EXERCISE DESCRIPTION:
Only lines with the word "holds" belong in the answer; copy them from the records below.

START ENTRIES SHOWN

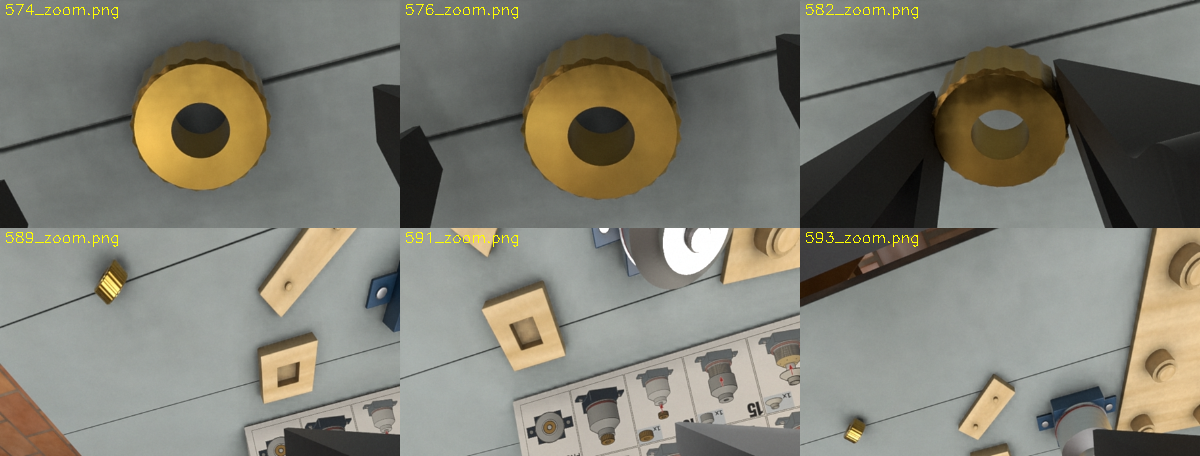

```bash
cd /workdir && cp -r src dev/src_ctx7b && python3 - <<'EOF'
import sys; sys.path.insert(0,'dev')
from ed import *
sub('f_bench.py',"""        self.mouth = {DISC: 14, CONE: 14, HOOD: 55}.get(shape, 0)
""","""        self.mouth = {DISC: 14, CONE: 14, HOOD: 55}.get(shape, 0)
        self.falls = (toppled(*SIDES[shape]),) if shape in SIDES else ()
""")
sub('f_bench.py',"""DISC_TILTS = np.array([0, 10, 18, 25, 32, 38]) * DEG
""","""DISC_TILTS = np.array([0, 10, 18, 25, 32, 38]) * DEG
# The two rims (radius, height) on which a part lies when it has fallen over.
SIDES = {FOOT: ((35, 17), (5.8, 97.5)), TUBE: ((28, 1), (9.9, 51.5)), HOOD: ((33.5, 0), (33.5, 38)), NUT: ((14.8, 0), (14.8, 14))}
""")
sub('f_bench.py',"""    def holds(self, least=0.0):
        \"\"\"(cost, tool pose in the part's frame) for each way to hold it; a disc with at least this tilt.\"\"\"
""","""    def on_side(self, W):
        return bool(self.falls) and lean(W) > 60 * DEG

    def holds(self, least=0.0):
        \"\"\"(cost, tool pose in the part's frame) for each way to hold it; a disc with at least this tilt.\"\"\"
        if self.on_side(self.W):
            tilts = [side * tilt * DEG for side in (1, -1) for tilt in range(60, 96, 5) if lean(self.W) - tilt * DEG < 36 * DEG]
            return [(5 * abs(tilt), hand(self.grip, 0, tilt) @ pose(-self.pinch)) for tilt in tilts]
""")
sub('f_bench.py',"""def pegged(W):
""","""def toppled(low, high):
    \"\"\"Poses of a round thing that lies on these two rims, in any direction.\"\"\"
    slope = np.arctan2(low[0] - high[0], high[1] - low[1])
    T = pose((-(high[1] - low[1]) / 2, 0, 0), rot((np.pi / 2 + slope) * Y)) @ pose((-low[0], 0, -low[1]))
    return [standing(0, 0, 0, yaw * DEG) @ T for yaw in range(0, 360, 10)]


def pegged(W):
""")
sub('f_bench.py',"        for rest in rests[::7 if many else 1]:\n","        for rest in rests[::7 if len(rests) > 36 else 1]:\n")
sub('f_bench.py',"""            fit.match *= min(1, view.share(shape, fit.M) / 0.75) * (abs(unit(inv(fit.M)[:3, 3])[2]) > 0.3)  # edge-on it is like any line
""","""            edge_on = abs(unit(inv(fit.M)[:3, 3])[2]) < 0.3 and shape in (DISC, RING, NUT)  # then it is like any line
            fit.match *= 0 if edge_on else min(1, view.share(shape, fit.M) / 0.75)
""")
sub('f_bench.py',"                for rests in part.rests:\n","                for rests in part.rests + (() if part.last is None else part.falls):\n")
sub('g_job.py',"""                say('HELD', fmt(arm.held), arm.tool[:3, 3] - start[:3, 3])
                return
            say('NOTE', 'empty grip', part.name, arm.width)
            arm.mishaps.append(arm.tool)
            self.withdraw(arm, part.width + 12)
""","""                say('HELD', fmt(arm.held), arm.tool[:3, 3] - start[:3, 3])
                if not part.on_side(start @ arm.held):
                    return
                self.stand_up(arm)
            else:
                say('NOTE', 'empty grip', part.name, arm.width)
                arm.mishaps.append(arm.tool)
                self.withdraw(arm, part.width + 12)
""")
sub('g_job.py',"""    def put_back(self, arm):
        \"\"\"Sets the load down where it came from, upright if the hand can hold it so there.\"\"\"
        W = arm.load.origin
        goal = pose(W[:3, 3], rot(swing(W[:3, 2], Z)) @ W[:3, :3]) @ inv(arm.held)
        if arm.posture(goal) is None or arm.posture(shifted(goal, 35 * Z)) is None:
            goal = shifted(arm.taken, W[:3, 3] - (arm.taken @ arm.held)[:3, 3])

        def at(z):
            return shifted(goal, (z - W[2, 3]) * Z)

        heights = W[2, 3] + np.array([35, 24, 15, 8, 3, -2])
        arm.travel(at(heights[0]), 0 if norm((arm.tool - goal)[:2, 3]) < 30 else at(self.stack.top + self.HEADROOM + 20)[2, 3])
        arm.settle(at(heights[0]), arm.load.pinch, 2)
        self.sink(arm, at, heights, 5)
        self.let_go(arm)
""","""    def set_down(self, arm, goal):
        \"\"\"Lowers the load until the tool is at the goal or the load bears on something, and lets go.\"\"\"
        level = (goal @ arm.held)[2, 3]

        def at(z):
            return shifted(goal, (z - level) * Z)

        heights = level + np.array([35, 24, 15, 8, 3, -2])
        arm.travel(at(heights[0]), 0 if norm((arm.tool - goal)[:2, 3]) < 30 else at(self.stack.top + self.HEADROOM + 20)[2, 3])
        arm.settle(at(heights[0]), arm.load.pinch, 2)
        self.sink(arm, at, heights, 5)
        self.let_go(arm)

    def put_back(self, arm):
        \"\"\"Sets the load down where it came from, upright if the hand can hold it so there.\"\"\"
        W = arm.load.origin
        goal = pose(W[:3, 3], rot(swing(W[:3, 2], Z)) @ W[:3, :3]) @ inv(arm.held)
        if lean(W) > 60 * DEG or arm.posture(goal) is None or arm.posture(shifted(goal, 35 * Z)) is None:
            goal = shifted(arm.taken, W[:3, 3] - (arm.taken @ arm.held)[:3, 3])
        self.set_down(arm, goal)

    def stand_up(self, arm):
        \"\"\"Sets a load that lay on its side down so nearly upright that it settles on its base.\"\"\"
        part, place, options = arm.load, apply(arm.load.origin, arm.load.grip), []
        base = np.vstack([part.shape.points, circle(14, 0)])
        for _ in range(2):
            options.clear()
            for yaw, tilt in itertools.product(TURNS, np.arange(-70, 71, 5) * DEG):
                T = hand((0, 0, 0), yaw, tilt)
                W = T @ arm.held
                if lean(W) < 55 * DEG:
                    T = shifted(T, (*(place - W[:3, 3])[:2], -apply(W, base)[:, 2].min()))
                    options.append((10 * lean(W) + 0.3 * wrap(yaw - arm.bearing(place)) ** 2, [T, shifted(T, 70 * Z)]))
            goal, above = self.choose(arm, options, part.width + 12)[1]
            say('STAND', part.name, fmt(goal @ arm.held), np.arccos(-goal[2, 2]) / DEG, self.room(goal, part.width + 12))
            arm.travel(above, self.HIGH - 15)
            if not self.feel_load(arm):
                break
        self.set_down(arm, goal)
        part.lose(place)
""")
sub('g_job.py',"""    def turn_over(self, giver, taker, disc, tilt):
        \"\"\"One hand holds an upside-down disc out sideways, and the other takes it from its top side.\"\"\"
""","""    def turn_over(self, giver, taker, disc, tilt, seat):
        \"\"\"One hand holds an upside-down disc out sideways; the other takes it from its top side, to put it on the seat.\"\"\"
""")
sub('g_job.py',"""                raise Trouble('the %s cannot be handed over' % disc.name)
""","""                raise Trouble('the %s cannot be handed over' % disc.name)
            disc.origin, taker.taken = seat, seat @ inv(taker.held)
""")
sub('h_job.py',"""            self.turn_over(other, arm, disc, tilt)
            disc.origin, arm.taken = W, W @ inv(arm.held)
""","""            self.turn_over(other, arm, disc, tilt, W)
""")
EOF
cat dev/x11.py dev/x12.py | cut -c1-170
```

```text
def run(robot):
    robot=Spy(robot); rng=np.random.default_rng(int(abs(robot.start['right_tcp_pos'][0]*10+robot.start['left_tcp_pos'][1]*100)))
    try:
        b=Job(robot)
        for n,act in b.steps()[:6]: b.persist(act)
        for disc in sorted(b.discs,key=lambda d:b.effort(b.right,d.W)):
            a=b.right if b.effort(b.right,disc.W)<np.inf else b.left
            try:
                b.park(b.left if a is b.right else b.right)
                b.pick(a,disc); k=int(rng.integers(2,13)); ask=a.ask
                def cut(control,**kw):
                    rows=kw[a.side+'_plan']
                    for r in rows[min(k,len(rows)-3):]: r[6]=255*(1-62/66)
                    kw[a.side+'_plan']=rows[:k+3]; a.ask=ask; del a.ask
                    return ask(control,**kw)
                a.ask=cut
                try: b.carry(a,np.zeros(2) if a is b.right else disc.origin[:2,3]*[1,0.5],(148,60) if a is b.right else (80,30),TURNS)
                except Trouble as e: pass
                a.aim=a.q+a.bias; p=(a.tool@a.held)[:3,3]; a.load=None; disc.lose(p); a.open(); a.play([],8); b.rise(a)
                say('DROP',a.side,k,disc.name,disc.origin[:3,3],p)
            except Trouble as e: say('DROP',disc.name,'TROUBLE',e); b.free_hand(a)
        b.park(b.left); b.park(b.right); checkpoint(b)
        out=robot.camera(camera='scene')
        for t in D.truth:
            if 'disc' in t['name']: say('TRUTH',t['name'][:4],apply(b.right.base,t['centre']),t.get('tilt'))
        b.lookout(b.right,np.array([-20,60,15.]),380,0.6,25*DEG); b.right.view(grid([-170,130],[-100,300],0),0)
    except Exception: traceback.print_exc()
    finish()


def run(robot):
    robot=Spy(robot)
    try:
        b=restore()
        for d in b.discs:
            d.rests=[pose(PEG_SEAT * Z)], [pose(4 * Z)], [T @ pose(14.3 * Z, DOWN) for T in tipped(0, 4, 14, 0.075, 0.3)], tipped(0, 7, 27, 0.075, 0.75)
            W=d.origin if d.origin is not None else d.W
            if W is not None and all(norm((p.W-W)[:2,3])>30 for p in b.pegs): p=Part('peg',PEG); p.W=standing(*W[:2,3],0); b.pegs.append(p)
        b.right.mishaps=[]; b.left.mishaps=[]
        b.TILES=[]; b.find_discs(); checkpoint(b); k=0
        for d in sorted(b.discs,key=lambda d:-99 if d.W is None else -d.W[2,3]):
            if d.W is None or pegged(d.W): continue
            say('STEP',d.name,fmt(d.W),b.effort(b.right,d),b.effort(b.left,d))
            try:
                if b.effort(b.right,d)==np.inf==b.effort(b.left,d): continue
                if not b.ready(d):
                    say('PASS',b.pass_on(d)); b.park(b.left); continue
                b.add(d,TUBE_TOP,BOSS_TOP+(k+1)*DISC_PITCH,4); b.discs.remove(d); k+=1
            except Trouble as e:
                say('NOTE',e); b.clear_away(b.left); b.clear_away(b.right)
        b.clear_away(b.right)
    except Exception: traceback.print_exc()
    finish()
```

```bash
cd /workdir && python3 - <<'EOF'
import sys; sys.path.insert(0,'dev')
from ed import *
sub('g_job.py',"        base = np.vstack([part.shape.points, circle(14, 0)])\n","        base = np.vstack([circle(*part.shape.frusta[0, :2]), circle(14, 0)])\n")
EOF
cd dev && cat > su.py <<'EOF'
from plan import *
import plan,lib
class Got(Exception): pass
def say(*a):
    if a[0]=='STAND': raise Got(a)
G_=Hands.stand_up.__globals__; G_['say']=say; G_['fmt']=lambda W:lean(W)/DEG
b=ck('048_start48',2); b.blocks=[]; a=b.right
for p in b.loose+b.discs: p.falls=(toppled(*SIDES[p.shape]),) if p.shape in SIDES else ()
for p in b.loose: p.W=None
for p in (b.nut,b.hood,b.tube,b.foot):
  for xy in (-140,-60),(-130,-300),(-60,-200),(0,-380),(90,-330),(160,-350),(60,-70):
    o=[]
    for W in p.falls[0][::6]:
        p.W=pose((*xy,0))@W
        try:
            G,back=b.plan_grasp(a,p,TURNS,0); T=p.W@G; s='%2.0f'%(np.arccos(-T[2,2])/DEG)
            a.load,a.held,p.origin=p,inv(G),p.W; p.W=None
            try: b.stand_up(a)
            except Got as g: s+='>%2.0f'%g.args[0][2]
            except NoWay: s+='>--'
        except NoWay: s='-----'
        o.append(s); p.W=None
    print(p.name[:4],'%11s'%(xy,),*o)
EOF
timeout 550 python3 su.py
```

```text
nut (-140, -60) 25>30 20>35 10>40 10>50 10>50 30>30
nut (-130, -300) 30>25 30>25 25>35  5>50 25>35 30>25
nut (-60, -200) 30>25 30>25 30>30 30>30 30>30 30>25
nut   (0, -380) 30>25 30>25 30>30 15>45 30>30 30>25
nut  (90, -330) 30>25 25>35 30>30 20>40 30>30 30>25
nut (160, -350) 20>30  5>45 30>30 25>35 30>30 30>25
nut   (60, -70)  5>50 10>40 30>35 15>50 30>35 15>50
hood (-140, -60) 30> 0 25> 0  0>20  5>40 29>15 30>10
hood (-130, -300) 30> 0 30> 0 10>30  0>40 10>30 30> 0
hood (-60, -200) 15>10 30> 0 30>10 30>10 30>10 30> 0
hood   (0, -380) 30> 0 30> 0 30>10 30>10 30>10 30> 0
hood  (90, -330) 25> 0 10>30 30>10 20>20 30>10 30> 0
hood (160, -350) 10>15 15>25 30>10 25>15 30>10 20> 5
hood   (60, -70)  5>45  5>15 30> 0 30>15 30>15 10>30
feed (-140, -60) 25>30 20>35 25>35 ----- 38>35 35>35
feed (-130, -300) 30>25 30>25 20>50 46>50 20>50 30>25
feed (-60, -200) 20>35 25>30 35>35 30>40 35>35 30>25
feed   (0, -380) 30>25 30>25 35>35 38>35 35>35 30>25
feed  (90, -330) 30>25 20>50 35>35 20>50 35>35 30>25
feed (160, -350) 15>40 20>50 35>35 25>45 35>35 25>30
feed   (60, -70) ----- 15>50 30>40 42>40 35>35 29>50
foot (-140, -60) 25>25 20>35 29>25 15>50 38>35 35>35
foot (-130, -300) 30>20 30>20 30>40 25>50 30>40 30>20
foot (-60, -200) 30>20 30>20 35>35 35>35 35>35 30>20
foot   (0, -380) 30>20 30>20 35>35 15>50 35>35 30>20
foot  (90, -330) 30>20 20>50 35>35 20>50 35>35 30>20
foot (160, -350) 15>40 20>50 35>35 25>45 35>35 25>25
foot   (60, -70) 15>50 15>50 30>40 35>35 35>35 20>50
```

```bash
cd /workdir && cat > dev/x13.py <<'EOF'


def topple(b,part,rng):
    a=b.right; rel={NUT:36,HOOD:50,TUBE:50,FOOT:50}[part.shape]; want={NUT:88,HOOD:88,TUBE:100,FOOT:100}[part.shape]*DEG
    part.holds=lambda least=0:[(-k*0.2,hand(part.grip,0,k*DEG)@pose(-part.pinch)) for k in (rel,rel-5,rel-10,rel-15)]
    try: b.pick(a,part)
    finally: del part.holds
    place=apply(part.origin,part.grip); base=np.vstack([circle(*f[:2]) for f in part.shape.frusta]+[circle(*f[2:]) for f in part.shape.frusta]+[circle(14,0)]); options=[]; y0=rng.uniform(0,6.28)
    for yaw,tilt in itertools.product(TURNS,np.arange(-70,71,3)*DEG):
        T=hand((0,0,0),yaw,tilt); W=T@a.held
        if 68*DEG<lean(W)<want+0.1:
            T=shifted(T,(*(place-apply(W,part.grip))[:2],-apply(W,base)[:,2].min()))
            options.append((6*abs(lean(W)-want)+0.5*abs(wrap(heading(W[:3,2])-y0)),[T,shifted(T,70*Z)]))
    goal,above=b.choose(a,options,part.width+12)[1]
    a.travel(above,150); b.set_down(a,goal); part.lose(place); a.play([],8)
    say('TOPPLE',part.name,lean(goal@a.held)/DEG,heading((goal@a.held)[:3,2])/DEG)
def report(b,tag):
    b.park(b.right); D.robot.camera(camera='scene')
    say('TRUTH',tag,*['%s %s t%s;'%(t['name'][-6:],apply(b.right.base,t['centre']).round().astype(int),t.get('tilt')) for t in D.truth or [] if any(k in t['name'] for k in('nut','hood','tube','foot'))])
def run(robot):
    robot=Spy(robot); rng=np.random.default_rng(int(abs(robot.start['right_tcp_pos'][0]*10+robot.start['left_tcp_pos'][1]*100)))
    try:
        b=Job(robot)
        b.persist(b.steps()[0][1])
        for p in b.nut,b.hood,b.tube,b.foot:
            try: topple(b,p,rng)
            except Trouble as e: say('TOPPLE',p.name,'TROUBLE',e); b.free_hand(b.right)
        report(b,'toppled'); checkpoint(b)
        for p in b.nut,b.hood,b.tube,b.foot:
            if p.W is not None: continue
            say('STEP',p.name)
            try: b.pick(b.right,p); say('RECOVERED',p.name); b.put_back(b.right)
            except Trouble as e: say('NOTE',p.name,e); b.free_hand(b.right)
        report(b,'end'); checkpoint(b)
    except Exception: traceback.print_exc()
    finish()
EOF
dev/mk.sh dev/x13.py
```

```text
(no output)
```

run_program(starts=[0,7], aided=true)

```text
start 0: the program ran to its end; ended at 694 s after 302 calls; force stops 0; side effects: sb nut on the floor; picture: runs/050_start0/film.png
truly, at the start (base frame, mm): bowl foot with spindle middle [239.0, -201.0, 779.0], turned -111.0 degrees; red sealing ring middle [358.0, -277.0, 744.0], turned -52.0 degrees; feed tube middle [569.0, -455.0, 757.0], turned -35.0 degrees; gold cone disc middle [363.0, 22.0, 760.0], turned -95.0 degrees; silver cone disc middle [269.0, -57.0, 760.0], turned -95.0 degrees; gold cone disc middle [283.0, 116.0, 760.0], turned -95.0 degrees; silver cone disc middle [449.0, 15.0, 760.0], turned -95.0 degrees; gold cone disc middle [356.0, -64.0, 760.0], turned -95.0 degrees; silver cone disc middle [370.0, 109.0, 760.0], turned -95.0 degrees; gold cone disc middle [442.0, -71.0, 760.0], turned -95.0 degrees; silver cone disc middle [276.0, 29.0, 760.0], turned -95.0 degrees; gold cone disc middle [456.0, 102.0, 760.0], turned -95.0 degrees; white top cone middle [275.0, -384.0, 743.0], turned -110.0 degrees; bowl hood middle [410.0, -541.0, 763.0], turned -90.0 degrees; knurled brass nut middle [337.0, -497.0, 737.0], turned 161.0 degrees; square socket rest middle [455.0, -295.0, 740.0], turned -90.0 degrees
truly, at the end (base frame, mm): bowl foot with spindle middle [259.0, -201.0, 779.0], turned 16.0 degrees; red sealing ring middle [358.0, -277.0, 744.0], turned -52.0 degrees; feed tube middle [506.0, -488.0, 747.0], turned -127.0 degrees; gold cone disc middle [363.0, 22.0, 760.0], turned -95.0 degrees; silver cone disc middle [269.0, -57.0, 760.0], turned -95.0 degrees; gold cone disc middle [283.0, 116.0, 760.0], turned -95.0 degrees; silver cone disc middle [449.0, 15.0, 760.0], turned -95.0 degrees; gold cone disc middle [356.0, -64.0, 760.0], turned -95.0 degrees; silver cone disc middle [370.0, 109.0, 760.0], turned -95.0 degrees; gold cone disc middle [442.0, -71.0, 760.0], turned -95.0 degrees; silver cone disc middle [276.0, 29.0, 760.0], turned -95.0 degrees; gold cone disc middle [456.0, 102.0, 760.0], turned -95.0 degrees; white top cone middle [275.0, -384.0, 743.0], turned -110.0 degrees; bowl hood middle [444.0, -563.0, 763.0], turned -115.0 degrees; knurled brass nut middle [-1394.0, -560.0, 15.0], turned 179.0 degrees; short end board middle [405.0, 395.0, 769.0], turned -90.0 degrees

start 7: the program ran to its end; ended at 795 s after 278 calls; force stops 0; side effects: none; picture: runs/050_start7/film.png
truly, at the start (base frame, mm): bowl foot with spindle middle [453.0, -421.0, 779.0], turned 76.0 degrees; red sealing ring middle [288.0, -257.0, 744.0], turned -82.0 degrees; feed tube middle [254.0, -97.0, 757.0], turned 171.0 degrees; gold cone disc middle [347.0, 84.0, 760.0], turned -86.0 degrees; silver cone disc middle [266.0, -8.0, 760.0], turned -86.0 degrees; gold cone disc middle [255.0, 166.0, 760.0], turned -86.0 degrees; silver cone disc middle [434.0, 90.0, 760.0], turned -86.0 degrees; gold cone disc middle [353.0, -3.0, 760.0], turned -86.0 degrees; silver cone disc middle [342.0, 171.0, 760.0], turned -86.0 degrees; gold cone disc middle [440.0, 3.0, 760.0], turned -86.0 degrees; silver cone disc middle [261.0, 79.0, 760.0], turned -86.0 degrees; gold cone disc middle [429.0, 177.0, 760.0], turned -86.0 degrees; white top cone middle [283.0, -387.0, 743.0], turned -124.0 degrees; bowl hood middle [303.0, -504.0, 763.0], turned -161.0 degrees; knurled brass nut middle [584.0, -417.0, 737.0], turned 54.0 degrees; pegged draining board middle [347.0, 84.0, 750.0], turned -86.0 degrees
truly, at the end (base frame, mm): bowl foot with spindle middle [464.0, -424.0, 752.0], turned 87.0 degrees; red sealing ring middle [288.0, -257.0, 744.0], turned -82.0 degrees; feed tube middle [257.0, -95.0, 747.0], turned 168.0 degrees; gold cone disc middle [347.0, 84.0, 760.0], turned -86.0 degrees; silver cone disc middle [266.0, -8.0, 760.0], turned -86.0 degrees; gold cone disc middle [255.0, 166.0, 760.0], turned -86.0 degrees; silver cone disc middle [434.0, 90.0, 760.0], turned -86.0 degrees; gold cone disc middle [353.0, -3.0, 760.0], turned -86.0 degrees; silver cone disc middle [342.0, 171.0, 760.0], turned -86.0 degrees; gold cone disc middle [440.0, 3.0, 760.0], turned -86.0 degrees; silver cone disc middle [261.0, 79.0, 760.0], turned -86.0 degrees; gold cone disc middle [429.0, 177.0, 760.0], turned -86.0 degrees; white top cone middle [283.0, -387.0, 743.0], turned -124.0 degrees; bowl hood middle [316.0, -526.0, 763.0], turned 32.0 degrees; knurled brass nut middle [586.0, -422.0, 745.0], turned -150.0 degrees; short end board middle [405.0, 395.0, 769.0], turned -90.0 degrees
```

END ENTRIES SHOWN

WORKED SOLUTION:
sub('f_bench.py',"""    def holds(self, least=0.0):
    def holds(self, least=0.0):
        \"\"\"One hand holds an upside-down disc out sideways, and the other takes it from its top side.\"\"\"
        \"\"\"One hand holds an upside-down disc out sideways; the other takes it from its top side, to put it on the seat.\"\"\"
    part.holds=lambda least=0:[(-k*0.2,hand(part.grip,0,k*DEG)@pose(-part.pinch)) for k in (rel,rel-5,rel-10,rel-15)]
    finally: del part.holds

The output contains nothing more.